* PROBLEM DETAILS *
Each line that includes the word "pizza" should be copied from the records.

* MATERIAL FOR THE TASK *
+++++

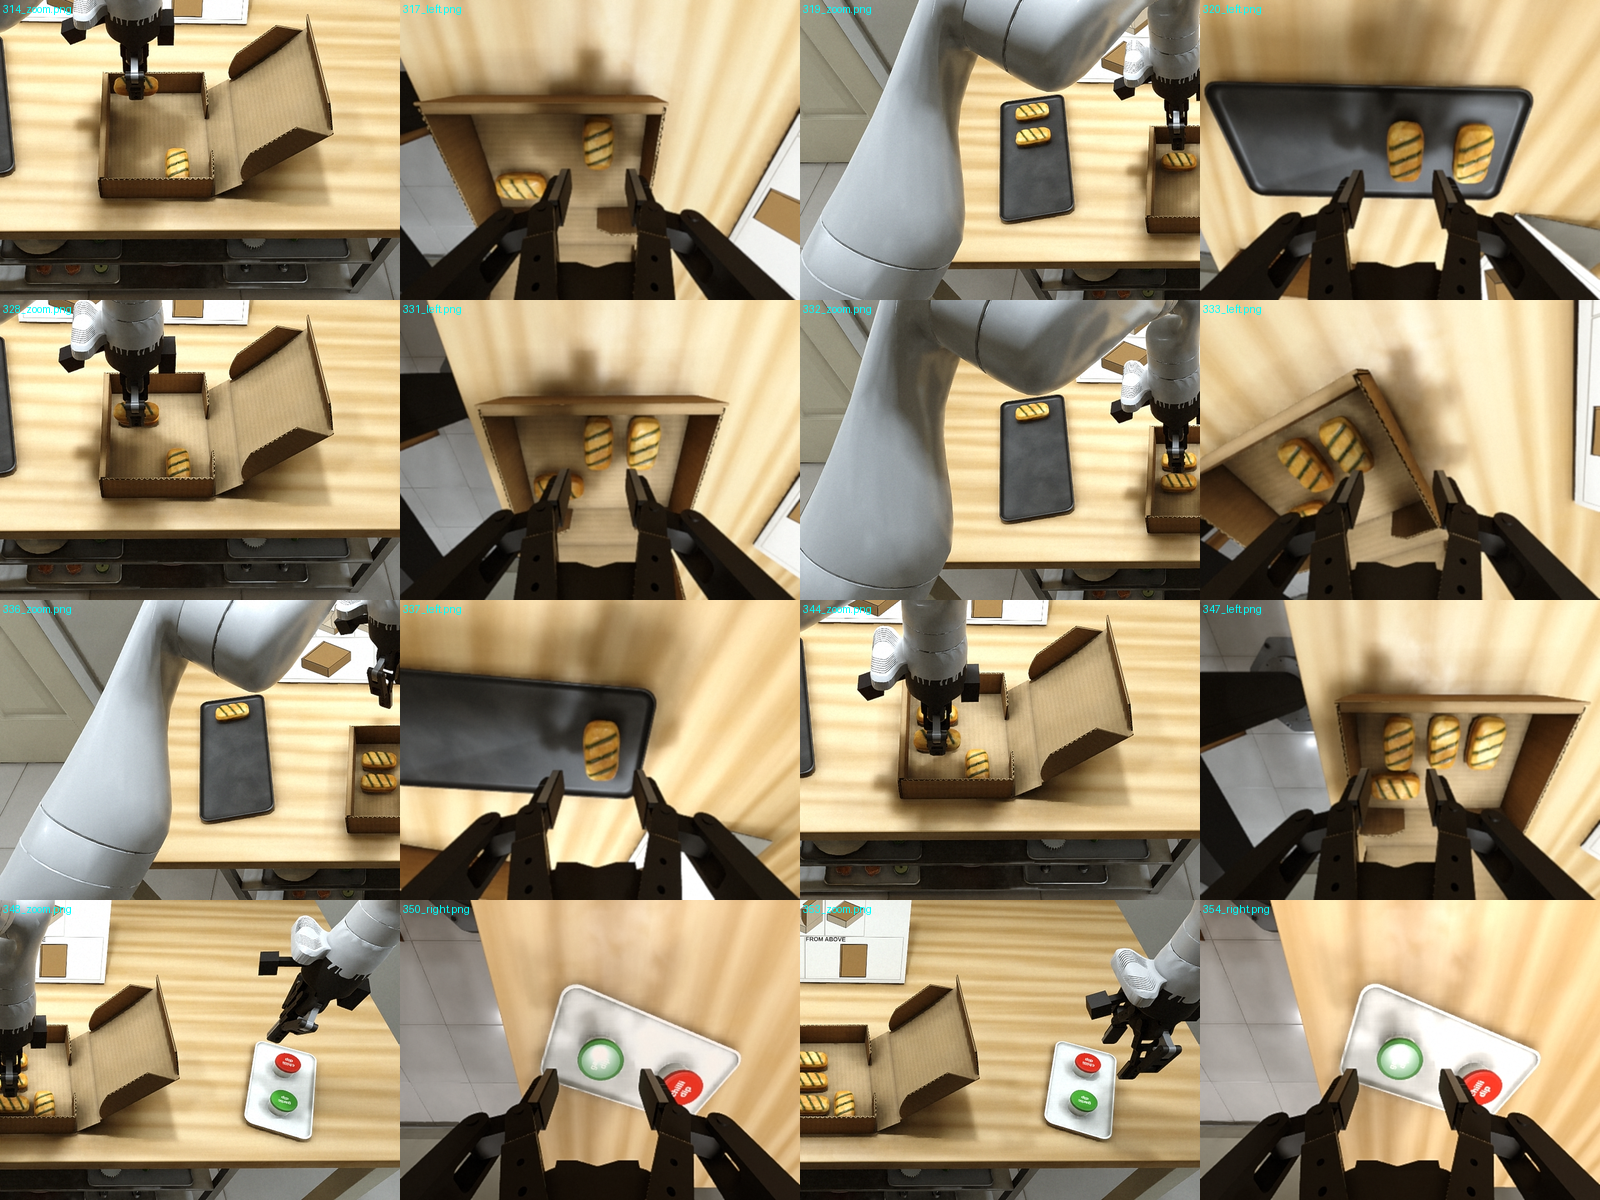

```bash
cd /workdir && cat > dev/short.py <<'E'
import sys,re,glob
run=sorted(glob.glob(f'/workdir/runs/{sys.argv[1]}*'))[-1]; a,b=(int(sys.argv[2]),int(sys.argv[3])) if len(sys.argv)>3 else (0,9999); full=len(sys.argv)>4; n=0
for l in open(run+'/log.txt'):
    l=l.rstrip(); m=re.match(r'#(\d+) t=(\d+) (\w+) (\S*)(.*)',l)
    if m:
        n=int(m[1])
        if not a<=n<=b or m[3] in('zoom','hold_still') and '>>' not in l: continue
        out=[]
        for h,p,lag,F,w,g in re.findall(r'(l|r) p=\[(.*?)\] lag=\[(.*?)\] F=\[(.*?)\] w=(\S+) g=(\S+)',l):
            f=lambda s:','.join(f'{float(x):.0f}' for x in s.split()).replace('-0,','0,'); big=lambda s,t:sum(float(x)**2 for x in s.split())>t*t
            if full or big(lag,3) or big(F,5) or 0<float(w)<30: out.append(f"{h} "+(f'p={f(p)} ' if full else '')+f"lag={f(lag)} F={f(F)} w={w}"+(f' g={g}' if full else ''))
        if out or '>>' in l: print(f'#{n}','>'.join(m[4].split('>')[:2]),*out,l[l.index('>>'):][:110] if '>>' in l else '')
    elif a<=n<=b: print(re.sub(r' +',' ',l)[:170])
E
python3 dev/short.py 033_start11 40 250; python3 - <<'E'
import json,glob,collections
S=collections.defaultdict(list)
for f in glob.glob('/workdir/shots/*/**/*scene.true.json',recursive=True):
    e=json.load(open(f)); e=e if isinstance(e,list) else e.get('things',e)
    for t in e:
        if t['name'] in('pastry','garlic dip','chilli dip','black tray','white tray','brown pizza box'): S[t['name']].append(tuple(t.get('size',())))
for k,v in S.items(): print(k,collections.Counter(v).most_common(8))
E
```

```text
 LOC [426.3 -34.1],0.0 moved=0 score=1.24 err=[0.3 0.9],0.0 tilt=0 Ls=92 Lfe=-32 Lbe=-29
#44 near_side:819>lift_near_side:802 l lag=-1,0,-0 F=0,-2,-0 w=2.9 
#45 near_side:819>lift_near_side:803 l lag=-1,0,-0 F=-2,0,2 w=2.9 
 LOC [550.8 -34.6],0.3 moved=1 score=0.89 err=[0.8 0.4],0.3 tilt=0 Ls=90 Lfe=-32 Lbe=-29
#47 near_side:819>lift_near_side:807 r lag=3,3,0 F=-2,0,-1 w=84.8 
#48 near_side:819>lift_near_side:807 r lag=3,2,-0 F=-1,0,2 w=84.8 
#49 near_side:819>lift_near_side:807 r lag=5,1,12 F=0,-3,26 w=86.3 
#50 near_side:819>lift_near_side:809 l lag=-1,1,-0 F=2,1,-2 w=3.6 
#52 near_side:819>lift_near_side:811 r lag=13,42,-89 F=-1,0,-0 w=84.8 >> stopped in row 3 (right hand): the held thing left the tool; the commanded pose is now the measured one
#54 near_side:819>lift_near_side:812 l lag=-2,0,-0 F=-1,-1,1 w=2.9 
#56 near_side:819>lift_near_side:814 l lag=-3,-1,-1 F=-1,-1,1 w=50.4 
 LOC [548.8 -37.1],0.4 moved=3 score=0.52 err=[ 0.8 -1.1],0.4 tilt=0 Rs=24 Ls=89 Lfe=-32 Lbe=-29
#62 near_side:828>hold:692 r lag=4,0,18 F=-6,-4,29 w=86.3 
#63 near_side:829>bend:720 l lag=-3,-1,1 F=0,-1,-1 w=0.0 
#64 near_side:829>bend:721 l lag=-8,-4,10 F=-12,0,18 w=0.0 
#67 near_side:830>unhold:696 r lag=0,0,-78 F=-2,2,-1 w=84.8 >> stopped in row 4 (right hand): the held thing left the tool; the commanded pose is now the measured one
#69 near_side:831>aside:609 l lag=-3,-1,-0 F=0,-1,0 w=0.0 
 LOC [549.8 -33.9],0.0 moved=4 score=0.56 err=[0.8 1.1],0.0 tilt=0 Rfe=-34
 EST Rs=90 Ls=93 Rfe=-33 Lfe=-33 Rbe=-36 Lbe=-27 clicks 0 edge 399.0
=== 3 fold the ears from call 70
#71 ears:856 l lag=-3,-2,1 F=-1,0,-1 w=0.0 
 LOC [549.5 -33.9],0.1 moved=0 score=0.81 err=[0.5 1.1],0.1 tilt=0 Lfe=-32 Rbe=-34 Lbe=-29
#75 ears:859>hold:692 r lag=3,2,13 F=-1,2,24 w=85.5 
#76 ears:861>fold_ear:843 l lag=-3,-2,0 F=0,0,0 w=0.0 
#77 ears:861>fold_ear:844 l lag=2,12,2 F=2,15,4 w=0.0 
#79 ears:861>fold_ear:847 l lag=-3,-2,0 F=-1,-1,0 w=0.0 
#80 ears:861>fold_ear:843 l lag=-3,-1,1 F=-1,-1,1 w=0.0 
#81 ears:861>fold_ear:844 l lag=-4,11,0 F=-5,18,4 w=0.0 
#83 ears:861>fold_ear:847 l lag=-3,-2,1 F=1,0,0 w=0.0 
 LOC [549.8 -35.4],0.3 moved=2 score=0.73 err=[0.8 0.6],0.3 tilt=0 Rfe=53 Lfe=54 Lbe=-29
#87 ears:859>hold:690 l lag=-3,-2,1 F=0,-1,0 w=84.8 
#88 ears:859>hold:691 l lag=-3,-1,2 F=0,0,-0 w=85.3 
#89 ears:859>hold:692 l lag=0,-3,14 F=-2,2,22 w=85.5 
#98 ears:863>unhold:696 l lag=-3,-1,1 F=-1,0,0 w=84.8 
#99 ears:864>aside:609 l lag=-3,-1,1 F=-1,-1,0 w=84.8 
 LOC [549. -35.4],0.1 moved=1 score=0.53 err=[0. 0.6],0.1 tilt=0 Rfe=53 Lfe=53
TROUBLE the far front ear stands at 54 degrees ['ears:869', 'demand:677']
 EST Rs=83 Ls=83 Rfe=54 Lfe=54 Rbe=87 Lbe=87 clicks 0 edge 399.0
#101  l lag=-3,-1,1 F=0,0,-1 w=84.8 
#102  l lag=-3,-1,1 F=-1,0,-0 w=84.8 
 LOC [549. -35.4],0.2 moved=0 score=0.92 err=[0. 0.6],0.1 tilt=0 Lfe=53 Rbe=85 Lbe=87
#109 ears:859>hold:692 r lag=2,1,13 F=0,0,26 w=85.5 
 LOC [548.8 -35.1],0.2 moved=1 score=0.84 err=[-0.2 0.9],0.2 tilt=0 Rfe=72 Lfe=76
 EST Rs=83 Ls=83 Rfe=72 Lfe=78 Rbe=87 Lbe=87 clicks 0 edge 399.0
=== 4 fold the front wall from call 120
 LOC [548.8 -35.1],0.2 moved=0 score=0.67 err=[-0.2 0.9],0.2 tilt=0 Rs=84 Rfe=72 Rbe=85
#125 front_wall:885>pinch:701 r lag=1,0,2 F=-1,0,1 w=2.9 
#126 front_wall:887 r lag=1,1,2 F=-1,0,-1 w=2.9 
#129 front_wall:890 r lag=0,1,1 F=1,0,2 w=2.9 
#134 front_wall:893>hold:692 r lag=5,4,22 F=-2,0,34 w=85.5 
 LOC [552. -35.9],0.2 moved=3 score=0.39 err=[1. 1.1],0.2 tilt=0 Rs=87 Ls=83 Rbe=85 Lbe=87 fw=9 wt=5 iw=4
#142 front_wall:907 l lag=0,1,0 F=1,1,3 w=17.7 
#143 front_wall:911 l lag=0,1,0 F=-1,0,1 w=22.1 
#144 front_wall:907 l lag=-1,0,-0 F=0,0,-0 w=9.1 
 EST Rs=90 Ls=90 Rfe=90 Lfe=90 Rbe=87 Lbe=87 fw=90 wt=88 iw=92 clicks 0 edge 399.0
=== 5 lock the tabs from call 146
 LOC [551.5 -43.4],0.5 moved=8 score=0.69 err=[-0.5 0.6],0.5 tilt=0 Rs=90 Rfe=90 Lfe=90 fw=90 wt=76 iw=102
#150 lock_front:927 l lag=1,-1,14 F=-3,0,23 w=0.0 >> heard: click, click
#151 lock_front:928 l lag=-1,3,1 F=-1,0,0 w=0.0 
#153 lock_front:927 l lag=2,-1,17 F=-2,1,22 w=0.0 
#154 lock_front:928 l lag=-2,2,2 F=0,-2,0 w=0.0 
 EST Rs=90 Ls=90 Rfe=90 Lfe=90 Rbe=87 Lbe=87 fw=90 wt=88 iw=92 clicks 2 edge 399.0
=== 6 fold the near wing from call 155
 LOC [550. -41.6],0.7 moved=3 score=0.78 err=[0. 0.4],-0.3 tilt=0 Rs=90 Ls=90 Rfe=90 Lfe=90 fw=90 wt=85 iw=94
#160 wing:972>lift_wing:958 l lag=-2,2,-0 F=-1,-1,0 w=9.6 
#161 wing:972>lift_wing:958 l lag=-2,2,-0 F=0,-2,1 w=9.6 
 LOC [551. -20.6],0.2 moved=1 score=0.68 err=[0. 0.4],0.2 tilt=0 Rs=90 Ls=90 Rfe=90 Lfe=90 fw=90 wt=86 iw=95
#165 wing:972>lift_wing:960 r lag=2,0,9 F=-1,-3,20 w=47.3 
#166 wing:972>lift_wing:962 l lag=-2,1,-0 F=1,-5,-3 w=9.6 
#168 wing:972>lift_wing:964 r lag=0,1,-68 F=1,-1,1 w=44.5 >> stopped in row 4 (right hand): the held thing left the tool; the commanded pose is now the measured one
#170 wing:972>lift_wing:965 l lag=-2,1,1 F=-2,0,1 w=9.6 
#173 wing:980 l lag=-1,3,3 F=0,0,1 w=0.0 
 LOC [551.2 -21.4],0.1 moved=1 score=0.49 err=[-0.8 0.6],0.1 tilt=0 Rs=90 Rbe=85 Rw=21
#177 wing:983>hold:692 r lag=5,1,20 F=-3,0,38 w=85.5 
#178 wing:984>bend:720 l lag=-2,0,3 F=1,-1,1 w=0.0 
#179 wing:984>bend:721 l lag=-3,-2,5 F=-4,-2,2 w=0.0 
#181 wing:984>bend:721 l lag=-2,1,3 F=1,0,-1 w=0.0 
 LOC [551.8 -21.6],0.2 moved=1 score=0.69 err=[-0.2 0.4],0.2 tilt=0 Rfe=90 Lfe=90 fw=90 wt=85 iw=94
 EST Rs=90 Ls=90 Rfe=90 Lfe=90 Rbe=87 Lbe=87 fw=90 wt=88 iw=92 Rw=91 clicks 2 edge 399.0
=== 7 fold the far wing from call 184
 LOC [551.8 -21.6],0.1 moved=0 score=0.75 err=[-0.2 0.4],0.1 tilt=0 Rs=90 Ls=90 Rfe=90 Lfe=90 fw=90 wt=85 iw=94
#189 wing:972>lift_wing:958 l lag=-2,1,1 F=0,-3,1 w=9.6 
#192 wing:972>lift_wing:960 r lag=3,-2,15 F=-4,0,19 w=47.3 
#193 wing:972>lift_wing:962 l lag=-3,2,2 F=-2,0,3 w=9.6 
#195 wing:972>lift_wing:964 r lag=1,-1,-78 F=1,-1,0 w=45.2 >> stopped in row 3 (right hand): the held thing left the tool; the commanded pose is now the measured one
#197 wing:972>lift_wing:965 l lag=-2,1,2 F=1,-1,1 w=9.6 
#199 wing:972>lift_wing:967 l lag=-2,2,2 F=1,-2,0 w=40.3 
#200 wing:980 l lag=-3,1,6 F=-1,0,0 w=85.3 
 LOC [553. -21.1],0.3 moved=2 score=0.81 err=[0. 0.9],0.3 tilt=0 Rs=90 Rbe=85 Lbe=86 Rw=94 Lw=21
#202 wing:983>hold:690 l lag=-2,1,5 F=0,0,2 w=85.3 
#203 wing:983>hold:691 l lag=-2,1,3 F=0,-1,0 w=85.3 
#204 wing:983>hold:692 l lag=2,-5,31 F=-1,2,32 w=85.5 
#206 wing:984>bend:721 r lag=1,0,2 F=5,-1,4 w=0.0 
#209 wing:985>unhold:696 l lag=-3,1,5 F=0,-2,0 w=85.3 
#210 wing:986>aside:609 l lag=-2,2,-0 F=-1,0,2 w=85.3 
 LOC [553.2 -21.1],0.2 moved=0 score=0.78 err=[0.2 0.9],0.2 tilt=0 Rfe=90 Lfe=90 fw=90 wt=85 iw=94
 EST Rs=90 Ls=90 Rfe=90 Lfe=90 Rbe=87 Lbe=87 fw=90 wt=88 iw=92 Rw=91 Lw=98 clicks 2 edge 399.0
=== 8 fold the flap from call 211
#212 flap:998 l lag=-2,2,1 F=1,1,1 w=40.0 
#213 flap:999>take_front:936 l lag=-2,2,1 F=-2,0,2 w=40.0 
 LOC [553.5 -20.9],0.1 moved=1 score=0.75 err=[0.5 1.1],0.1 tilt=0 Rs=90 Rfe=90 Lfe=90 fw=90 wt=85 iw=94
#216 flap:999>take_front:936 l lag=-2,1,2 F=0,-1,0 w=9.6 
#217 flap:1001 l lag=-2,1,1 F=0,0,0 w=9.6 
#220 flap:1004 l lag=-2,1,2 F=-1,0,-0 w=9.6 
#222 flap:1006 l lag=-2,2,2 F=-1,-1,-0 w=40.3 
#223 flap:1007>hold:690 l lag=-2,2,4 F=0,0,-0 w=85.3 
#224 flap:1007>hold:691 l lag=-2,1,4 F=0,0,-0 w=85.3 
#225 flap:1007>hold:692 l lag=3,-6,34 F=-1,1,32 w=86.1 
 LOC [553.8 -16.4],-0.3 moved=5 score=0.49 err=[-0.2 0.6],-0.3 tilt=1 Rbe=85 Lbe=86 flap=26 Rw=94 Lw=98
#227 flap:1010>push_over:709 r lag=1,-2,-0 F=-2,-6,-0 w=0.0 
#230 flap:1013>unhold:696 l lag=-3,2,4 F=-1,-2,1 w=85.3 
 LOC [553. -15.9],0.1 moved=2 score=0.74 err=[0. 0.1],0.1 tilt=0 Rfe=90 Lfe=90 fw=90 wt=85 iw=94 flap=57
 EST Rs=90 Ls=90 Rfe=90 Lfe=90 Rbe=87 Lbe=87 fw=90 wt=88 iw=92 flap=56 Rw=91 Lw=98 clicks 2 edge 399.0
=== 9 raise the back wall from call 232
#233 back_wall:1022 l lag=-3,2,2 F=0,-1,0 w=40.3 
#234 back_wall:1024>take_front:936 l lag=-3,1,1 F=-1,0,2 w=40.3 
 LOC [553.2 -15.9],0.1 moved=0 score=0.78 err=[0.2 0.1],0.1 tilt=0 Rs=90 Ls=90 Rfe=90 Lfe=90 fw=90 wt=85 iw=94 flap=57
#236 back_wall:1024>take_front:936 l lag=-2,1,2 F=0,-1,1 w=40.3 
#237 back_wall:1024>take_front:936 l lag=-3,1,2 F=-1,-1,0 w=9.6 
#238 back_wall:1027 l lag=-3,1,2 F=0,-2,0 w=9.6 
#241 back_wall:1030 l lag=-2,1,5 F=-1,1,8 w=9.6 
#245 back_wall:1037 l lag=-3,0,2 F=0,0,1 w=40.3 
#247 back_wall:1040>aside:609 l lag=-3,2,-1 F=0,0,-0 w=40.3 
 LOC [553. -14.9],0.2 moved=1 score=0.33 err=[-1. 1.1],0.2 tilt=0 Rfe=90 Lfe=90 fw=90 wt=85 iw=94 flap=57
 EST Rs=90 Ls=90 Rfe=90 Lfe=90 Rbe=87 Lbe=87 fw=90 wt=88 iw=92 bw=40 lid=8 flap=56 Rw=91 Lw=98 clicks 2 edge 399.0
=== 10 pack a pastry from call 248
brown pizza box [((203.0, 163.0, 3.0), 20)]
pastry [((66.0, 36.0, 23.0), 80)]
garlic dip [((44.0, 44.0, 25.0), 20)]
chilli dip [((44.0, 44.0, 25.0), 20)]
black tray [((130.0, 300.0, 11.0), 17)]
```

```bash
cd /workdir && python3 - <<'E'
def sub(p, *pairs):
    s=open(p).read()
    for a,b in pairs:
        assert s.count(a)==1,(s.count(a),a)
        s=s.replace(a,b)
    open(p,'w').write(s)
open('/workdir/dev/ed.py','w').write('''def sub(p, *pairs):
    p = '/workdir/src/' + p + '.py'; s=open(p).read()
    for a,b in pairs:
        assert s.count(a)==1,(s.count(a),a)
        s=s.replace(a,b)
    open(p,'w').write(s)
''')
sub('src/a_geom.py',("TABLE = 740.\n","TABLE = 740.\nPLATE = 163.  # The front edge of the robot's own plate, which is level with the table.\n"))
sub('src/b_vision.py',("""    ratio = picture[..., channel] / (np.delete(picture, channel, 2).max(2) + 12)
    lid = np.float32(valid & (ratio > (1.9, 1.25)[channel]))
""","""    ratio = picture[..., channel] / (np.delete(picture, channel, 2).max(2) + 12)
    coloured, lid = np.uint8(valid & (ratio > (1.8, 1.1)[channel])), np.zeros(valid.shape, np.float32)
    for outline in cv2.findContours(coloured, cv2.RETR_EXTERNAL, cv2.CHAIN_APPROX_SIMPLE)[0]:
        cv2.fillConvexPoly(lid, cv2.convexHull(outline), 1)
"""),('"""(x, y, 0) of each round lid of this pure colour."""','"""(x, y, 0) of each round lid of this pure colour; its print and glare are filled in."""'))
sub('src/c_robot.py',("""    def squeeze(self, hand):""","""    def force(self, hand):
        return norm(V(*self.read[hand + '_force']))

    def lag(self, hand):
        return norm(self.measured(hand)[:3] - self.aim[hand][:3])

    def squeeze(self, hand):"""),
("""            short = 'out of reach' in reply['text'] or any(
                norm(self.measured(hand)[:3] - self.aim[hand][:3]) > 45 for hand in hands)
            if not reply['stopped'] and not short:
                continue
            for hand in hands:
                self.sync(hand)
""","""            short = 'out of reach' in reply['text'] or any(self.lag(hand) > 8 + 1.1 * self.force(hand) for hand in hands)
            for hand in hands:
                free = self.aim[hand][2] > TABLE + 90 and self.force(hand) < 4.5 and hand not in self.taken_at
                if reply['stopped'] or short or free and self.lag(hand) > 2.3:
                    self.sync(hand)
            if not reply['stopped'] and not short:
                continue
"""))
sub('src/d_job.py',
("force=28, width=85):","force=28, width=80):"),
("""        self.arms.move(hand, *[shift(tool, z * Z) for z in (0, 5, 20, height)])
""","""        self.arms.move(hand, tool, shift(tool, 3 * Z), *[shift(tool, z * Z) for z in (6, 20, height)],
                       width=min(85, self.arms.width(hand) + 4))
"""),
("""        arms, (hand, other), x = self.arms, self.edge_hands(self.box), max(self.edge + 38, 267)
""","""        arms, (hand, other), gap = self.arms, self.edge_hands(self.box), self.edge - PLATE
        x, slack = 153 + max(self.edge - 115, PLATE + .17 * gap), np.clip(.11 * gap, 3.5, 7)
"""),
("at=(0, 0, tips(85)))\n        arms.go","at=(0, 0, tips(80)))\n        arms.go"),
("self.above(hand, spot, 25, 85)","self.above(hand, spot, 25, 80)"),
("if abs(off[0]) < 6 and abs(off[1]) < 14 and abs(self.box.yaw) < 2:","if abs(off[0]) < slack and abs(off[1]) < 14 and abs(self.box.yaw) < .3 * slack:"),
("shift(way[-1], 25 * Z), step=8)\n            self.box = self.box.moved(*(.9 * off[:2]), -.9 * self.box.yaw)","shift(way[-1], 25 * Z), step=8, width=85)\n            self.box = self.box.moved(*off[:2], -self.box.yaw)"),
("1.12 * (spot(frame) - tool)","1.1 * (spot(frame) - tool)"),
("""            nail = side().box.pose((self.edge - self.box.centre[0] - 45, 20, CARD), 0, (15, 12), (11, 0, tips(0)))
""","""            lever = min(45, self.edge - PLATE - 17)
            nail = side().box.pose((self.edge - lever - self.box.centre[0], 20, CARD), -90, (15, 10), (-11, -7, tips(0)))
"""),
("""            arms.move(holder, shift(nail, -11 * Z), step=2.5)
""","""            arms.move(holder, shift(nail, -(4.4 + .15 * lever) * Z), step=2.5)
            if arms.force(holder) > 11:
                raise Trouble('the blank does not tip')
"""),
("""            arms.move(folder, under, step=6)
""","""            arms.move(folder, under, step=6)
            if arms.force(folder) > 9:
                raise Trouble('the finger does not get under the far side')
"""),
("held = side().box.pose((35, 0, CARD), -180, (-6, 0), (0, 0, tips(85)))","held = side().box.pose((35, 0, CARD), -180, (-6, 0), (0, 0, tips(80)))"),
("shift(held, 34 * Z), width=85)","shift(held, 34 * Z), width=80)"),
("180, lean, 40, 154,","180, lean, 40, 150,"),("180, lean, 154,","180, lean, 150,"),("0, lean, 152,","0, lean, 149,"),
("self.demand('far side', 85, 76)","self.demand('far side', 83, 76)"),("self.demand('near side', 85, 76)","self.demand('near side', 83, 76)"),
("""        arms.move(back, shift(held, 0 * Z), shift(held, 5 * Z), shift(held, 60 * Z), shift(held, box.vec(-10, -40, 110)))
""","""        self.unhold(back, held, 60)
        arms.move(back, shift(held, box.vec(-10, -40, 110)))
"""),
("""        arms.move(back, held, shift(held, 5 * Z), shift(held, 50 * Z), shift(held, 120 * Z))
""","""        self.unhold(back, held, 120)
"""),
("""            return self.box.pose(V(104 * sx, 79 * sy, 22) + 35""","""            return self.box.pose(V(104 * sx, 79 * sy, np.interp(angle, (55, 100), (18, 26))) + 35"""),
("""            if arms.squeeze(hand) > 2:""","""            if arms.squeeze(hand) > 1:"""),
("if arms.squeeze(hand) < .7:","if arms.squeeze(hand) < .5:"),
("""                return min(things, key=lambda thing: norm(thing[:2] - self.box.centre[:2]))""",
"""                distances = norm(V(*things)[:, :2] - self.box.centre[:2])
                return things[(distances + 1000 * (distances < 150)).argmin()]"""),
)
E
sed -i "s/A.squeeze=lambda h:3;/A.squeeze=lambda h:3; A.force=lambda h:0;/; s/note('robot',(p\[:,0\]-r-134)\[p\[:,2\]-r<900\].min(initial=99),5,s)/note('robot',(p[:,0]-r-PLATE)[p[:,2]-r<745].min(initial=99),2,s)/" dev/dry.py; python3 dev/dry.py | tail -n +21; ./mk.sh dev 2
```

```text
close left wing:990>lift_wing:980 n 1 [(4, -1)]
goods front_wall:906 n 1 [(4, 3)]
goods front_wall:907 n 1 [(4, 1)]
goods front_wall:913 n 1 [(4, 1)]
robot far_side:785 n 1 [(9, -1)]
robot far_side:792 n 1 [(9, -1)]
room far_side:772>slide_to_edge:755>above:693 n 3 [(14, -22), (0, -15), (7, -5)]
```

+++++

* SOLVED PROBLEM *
        if t['name'] in('pastry','garlic dip','chilli dip','black tray','white tray','brown pizza box'): S[t['name']].append(tuple(t.get('size',())))
brown pizza box [((203.0, 163.0, 3.0), 20)]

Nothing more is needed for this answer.